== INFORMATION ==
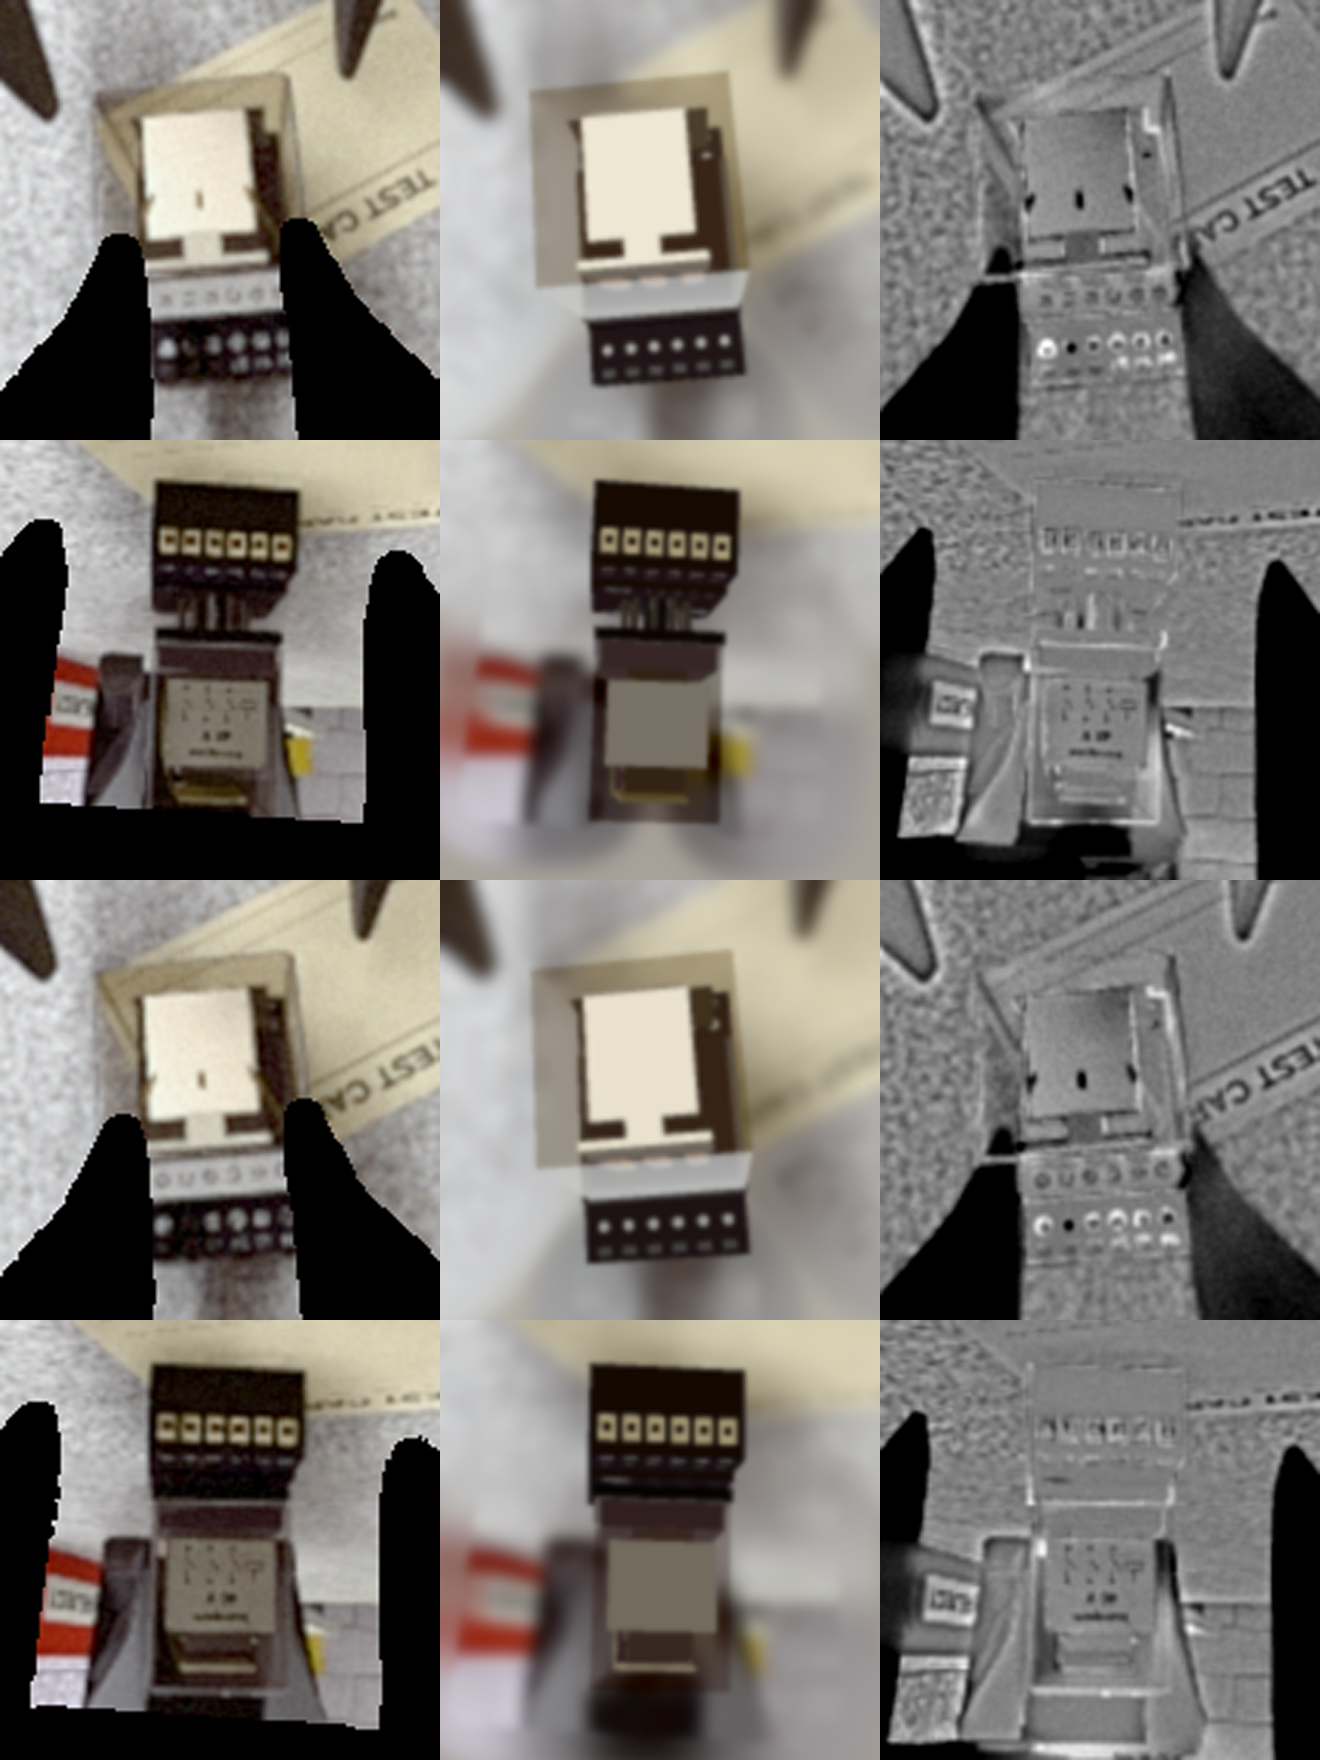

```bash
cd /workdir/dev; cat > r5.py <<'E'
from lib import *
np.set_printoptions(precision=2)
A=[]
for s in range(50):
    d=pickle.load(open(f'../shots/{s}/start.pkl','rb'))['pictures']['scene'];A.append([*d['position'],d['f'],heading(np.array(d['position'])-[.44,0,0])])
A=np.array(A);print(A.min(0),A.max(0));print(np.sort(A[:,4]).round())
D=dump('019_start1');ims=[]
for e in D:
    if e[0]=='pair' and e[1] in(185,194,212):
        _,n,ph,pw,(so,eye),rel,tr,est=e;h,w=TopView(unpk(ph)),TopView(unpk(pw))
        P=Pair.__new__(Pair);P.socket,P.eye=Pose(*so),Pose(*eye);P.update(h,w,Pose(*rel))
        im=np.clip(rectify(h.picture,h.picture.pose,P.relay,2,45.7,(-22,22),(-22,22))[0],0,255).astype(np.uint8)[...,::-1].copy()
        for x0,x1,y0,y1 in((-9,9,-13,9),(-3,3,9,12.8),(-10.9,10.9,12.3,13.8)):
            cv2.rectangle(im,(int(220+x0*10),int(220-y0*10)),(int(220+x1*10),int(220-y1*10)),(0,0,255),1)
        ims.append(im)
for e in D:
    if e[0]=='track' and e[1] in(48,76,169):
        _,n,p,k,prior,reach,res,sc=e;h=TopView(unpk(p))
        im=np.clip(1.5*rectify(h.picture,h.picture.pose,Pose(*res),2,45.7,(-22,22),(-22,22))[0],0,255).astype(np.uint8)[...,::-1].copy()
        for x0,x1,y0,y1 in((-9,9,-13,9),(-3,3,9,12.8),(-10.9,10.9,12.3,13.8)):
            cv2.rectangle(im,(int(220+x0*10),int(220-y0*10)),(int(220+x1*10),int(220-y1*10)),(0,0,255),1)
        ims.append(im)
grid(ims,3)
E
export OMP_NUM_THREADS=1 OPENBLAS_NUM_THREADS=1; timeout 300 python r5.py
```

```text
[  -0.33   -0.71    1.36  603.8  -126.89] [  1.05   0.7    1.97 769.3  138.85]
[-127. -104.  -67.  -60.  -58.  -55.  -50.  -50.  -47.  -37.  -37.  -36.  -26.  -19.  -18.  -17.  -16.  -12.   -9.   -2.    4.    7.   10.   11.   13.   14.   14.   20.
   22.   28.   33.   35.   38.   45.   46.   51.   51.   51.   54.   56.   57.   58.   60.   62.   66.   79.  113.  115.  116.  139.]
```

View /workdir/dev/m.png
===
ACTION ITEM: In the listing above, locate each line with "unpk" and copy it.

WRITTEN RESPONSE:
        _,n,ph,pw,(so,eye),rel,tr,est=e;h,w=TopView(unpk(ph)),TopView(unpk(pw))
        _,n,p,k,prior,reach,res,sc=e;h=TopView(unpk(p))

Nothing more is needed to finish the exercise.